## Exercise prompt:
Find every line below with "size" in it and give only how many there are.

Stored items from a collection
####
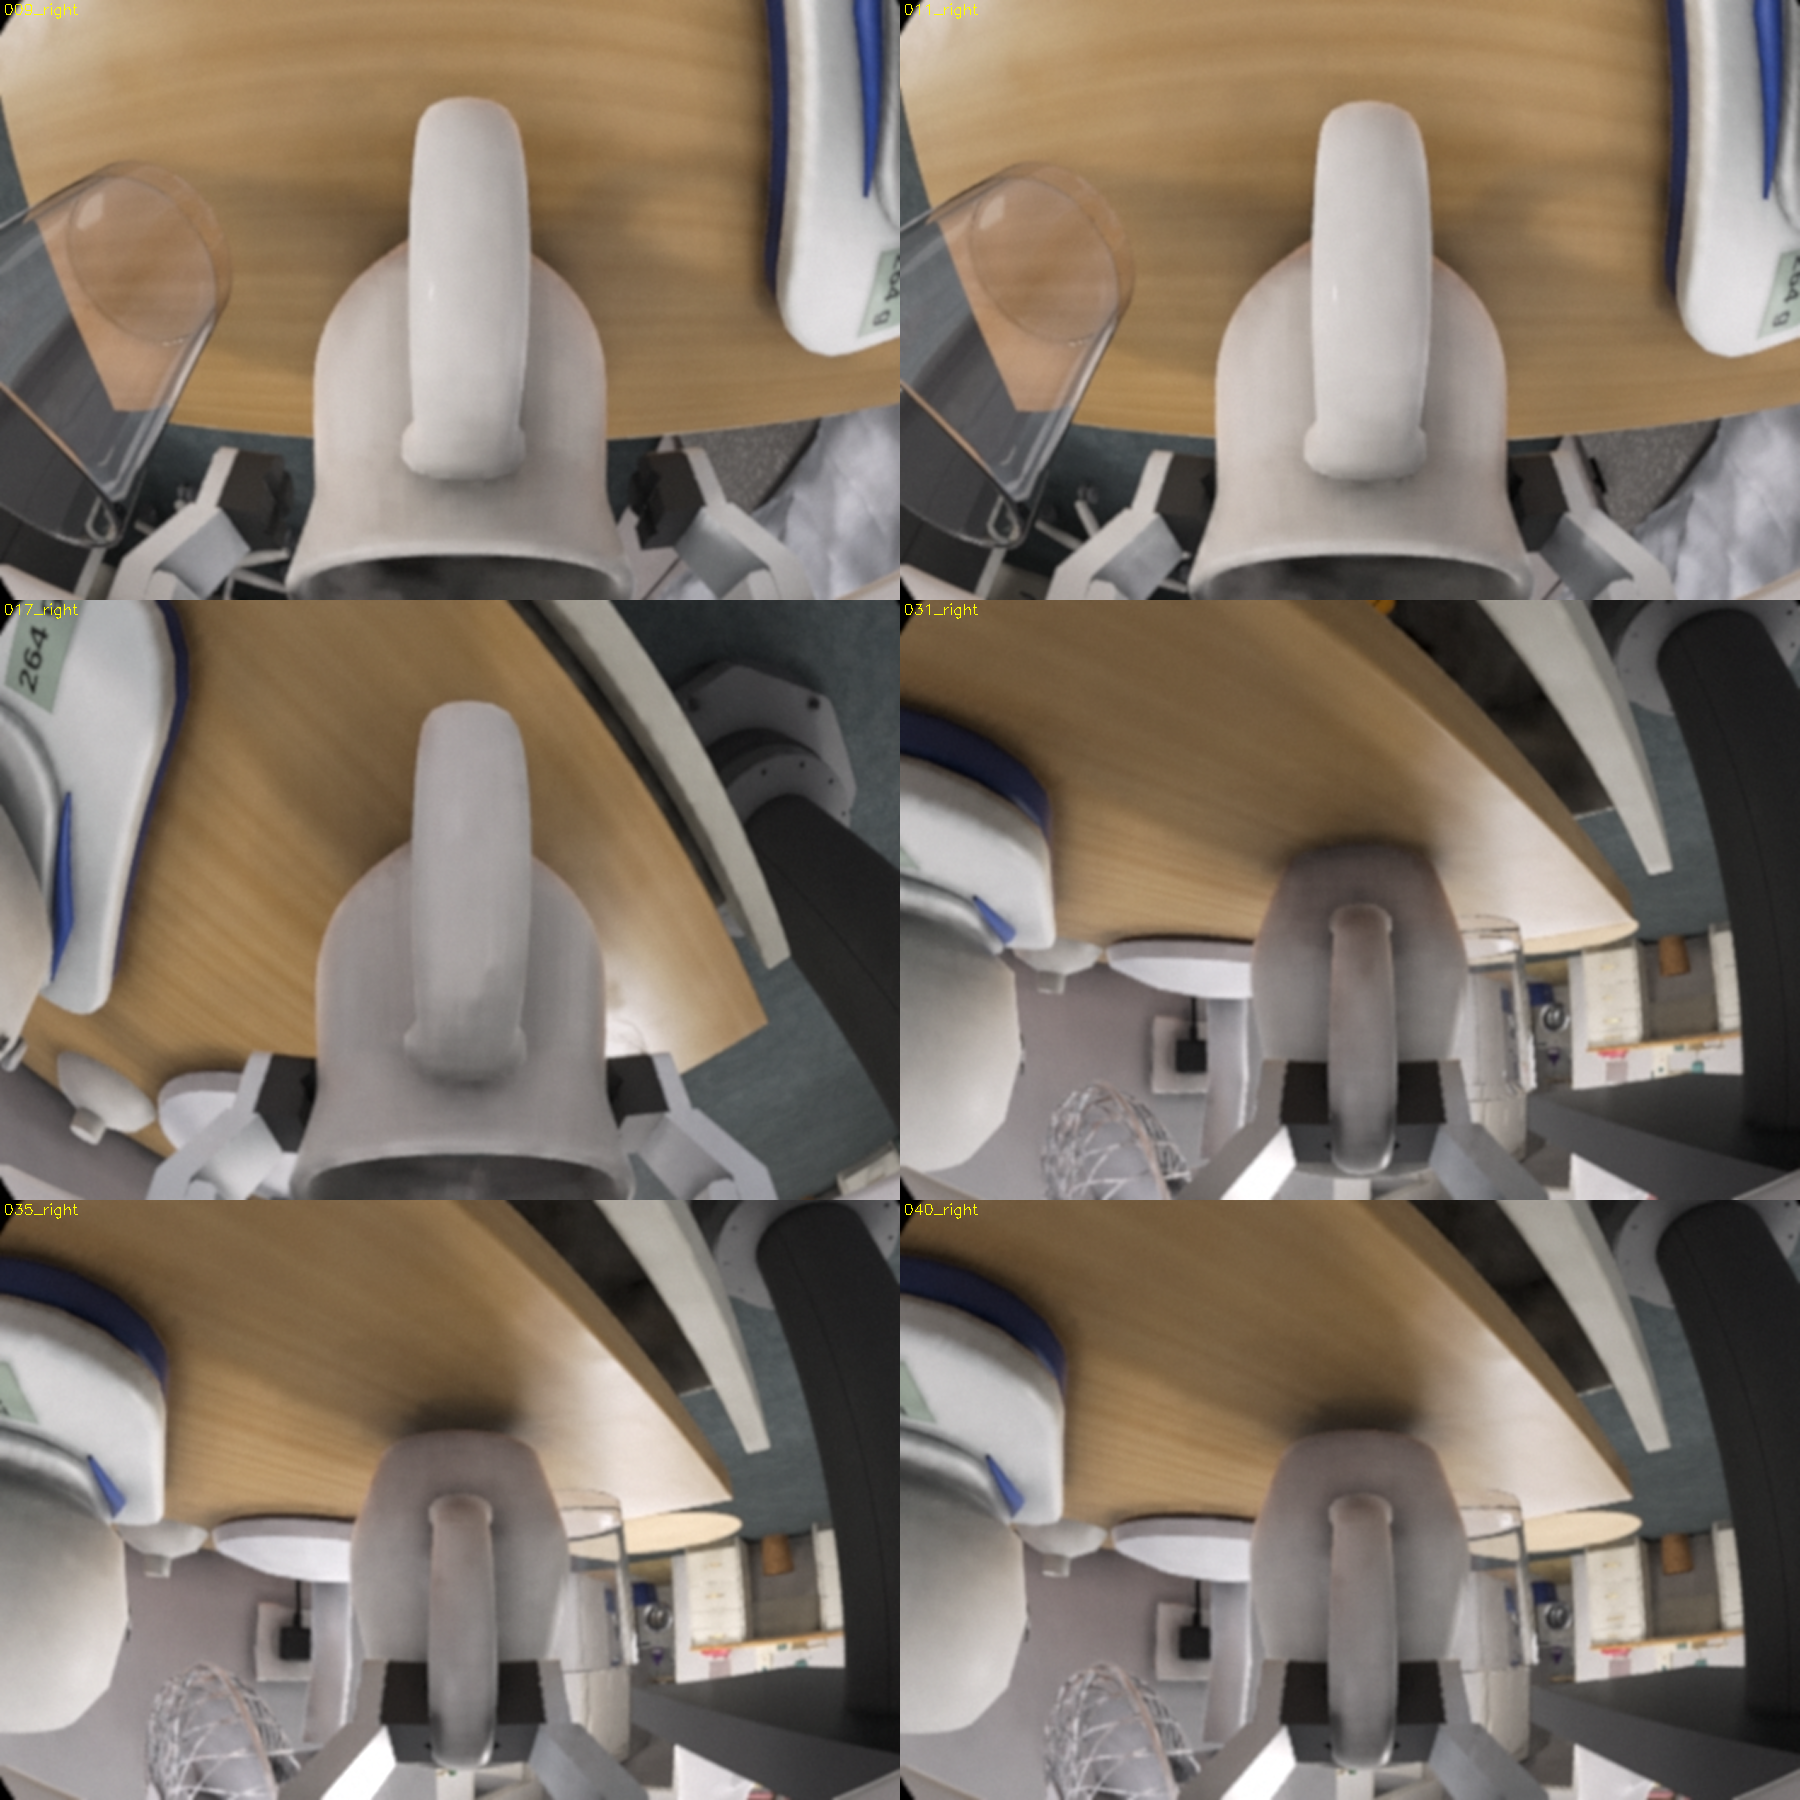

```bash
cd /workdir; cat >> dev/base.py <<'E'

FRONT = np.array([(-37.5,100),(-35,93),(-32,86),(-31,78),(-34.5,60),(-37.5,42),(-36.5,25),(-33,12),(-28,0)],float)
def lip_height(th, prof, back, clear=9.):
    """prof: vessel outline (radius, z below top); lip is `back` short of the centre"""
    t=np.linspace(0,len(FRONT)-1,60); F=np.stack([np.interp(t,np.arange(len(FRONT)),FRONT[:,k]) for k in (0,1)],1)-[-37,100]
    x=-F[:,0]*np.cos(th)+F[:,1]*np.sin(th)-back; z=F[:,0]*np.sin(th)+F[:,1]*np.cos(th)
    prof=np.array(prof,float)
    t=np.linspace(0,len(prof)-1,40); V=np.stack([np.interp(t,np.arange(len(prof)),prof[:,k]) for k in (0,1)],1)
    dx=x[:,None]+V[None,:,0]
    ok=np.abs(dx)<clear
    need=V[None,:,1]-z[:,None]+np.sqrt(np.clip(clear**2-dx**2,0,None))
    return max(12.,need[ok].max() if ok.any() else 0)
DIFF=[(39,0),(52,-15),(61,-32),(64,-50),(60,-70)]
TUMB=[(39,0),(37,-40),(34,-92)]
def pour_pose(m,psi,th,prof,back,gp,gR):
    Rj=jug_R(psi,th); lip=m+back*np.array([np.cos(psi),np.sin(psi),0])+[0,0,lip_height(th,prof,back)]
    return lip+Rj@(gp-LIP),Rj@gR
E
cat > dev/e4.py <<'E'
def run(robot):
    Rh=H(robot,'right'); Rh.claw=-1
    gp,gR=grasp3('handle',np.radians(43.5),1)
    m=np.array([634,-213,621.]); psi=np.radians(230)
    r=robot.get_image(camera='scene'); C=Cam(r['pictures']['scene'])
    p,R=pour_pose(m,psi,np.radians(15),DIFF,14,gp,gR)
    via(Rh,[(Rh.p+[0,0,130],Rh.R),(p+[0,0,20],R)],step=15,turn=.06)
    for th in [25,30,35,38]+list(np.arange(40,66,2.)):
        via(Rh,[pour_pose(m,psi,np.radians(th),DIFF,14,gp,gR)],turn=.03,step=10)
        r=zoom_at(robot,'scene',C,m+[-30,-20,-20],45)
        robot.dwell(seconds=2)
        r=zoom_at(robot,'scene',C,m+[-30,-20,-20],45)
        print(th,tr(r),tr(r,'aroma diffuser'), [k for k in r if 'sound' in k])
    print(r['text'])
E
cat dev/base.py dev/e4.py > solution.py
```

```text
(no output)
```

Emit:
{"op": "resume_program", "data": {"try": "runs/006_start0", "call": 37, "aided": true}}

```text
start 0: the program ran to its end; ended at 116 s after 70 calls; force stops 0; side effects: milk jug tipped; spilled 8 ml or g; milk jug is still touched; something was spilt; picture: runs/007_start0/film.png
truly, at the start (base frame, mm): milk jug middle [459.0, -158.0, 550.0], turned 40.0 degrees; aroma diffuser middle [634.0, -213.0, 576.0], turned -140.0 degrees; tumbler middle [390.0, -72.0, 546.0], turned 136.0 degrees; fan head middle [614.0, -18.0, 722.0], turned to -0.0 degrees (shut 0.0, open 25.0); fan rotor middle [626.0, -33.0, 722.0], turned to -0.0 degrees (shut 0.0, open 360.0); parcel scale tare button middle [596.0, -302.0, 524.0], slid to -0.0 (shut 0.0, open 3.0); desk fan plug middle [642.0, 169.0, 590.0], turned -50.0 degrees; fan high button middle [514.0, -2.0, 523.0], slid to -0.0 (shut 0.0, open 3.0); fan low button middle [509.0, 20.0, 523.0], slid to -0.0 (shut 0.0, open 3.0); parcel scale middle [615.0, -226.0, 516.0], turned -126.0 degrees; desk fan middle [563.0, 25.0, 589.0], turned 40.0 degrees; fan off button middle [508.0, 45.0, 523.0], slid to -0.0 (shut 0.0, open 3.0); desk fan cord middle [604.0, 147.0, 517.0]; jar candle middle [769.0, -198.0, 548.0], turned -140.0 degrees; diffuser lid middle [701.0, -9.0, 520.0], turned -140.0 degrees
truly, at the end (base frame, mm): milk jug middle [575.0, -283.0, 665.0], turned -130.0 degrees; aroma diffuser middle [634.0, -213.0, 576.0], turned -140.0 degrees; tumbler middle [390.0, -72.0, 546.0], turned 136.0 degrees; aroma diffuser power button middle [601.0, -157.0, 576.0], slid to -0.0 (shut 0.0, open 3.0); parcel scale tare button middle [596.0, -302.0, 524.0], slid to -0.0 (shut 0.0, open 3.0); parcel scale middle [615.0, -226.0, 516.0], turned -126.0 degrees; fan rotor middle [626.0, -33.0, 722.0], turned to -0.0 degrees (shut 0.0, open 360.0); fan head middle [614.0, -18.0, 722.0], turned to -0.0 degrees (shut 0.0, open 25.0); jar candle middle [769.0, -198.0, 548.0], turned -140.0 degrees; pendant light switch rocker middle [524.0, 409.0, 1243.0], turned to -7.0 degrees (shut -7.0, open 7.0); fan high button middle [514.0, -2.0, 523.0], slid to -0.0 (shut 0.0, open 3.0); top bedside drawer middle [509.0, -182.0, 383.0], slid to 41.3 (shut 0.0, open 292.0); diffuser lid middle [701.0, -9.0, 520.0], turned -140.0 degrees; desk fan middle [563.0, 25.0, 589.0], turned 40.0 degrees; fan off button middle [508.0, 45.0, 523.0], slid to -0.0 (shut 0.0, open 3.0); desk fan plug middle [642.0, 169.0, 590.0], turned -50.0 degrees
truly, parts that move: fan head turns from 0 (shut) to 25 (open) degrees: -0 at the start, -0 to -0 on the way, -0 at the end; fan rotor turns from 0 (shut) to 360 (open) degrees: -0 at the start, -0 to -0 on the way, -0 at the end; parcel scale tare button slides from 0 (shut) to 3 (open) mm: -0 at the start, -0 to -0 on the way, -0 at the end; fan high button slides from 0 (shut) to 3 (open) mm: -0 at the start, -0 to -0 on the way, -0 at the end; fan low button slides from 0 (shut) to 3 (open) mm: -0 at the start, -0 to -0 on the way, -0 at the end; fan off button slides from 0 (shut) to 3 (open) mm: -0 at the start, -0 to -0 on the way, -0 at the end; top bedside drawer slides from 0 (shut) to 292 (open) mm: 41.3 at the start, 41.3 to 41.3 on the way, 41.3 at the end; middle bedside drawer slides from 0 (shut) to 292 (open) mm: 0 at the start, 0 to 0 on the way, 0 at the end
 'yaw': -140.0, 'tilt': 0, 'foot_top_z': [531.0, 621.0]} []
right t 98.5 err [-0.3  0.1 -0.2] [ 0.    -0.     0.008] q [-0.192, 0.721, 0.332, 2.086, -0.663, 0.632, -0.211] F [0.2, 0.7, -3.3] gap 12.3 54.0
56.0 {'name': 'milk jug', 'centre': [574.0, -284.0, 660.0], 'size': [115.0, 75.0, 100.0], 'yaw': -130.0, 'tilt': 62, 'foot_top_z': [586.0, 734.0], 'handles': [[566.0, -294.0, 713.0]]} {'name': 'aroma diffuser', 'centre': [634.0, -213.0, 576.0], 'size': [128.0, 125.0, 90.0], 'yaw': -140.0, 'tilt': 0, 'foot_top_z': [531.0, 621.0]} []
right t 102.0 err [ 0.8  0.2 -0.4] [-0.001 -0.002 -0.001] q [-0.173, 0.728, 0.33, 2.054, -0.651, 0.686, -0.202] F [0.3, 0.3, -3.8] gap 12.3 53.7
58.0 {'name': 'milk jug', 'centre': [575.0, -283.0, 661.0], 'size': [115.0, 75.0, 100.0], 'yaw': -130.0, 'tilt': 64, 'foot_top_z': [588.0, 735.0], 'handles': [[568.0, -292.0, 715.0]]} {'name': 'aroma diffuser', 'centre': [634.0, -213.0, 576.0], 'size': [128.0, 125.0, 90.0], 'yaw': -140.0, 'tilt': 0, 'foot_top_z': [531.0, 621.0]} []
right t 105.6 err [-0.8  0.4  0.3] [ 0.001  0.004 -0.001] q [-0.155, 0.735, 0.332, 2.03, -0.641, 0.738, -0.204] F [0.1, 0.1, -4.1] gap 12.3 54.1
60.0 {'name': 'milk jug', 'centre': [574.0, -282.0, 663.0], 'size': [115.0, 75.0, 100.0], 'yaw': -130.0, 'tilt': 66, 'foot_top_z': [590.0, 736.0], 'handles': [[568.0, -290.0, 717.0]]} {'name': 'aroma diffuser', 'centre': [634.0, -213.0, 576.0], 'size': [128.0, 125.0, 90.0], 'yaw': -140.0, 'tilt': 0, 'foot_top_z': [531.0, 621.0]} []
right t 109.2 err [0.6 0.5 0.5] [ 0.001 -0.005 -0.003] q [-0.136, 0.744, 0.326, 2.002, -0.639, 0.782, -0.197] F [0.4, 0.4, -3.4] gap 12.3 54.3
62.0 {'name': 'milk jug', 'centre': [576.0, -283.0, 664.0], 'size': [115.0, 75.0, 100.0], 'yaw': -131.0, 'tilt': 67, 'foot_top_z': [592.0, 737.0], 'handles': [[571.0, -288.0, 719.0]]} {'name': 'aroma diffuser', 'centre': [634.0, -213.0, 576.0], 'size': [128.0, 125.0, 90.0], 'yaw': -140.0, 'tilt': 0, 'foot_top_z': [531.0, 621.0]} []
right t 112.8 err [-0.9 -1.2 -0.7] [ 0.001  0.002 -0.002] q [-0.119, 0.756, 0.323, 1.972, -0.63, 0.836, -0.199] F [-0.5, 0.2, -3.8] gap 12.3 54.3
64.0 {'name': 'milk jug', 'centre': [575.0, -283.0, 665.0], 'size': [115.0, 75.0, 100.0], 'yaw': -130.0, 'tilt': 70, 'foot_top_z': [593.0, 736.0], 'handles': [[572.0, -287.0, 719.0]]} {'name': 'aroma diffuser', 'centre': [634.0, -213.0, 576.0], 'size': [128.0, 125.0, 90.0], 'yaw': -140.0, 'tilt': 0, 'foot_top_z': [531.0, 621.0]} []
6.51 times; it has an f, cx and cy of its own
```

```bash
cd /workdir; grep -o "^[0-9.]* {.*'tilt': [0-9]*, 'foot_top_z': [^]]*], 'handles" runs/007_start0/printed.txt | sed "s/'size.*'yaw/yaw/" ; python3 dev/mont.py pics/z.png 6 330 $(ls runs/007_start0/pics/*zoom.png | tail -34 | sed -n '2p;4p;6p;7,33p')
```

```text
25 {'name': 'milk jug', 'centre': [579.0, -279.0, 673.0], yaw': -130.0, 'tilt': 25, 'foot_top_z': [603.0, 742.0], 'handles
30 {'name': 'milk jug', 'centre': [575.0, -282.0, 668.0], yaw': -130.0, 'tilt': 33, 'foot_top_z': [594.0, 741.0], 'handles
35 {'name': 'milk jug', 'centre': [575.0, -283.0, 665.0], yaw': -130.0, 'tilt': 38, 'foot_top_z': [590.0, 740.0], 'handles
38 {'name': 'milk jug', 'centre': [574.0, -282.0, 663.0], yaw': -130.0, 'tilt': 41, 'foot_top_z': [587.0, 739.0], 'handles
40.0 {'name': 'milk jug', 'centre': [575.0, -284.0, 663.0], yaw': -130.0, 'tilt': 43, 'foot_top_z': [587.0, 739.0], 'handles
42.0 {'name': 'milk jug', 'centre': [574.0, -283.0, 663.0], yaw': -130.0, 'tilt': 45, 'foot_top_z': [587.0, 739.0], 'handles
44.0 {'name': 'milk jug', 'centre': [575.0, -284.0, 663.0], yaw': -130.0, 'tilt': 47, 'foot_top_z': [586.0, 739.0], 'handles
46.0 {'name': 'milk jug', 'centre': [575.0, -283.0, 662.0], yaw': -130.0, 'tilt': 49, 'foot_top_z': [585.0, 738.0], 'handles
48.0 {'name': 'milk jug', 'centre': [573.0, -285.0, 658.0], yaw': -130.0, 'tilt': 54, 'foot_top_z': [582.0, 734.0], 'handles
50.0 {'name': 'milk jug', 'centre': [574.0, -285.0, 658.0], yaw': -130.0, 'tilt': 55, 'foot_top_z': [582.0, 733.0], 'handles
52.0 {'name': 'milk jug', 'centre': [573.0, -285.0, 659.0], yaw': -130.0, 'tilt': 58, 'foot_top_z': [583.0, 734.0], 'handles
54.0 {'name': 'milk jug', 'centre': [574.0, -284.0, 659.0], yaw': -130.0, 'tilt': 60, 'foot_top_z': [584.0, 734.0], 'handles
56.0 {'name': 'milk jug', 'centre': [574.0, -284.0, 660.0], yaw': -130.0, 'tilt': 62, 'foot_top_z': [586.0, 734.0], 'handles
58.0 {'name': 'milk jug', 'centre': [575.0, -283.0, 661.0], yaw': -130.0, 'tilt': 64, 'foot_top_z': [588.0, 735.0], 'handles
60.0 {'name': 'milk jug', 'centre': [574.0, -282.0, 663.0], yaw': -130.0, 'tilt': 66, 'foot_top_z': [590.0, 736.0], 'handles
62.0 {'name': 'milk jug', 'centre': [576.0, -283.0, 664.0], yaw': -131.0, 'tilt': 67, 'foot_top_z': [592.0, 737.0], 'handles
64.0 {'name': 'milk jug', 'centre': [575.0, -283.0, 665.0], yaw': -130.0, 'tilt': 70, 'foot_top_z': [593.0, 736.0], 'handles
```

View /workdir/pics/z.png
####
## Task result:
6